Hmm, the point of this post is to argue that we won’t make AGI via a specific development path involving the following three ingredients, blah blah blah. Then there’s a second step: “If so, then what? What does that imply about the resulting AGI?” I didn’t talk about that; it’s a different issue. In particular I am not making the argument that “the algorithm’s cognition will basically be human-legible”, and I don’t believe that.
All of that sounds reasonable to me. I still don’t see why you think editing weights is required, as opposed to something like editing external memory.
(Also, maybe we just won’t have AGI that learns by reading books, and instead it will be more useful to have a lot of task-specific AI systems with a huge amount of “built-in” knowledge, similarly to GPT-3. I wouldn’t put this as my most likely outcome, but it seems quite plausible.)
It seems totally plausible to give AI systems an external memory that they can read to / write from, and then you learn linear algebra without editing weights but with editing memory. Alternatively, you could have a recurrent neural net with a really big hidden state, and then that hidden state could be the equivalent of what you’re calling “synapses”.
I agree with Steve that it seems really weird to have these two parallel systems of knowledge encoding the same types of things. If an AGI learned the skill of speaking english during training, but then learned the skill of speaking french during deployment, then your hypotheses imply that the implementations of those two language skills will be totally different. And it then gets weirder if they overlap—e.g. if an AGI learns a fact during training which gets stored in its weights, and then reads a correction later on during deployment, do those original weights just stay there?
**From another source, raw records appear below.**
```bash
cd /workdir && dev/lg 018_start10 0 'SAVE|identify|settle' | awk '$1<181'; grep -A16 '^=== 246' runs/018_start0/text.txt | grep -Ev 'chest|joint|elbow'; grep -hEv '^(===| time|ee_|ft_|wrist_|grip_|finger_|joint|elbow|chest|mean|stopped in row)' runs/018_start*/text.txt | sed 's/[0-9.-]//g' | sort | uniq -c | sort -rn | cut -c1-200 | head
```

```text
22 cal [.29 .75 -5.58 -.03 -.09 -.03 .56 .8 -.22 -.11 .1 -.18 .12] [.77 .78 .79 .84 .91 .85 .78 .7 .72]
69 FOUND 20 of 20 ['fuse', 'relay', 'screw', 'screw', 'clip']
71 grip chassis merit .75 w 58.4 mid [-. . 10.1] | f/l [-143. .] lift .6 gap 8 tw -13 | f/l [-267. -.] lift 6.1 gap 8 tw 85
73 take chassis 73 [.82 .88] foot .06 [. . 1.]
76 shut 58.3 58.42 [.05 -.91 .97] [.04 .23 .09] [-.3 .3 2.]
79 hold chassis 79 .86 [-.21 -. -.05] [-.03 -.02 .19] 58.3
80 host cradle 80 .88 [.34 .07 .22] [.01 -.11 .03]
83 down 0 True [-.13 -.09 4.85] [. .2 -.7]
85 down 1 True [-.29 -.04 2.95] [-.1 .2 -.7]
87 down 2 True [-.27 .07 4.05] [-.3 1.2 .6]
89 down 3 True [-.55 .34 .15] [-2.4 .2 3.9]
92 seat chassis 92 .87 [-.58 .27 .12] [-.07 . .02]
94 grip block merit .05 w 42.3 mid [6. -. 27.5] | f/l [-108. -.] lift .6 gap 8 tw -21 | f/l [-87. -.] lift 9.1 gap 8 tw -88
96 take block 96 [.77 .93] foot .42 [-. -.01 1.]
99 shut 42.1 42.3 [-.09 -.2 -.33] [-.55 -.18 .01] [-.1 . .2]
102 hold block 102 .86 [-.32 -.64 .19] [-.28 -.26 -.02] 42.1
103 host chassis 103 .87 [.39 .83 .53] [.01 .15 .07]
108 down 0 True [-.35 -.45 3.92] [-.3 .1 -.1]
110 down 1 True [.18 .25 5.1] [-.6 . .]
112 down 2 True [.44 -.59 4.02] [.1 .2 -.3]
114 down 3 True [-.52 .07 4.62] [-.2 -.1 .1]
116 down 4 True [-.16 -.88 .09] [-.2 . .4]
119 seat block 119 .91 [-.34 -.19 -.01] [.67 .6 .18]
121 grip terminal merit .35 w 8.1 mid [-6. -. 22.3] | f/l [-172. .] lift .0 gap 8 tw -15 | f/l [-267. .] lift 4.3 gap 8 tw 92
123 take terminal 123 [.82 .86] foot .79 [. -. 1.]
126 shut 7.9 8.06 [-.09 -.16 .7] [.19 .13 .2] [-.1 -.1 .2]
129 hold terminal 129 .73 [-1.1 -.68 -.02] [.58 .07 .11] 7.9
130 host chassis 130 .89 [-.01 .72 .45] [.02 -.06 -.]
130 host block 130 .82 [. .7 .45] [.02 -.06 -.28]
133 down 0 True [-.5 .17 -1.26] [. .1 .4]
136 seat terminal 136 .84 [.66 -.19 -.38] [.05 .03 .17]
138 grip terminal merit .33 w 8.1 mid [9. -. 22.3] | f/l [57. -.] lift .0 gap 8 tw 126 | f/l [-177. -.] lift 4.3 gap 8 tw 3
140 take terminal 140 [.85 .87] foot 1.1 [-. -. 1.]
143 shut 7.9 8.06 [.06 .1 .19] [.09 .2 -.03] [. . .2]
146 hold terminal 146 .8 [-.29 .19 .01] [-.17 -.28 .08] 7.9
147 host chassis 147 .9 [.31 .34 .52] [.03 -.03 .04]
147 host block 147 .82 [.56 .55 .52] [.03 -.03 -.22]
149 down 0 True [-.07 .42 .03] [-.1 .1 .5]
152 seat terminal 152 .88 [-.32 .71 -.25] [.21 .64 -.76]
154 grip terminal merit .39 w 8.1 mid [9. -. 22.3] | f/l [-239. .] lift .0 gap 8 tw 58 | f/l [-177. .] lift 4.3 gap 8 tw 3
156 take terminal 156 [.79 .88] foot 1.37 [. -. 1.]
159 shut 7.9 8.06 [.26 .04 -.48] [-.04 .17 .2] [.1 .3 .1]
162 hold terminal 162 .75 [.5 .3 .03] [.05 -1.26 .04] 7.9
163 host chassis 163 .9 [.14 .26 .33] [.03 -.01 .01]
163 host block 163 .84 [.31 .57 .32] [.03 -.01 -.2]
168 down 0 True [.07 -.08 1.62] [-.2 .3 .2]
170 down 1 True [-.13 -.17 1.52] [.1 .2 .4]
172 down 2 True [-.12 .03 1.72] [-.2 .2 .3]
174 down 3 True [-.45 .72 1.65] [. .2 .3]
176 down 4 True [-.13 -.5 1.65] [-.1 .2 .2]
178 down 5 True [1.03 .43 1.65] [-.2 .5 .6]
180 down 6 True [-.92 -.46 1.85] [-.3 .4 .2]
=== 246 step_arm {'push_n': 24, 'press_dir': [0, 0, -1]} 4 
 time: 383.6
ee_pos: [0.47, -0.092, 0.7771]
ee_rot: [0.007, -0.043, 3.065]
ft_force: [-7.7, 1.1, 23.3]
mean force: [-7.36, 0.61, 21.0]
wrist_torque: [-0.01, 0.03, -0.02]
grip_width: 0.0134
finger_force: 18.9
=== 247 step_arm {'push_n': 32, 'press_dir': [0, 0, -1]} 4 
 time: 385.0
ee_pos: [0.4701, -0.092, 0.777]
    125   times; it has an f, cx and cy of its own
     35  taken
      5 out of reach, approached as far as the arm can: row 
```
I do expect that we will continue to update AGI systems via editing weights in training loops, even after deployment. But this will be more like an iterative train-deploy-train-deploy cycle where each deploy step lasts e.g. days or more, rather than editing weights all the time (as with humans).
Based on this I guess your answer to my question above is “no”: the original fact will get overridden a few days later, and also the knowledge of french will be transferred into the weights eventually. But if those updates occur via self-supervised learning, then I’d count that as “autonomously edit[ing] its weights after training”. And with self-supervised learning, you don’t need to wait long for feedback, so why wouldn’t you use it to edit weights all the time? At the very least, that would free up space in the short-term memory/hidden state.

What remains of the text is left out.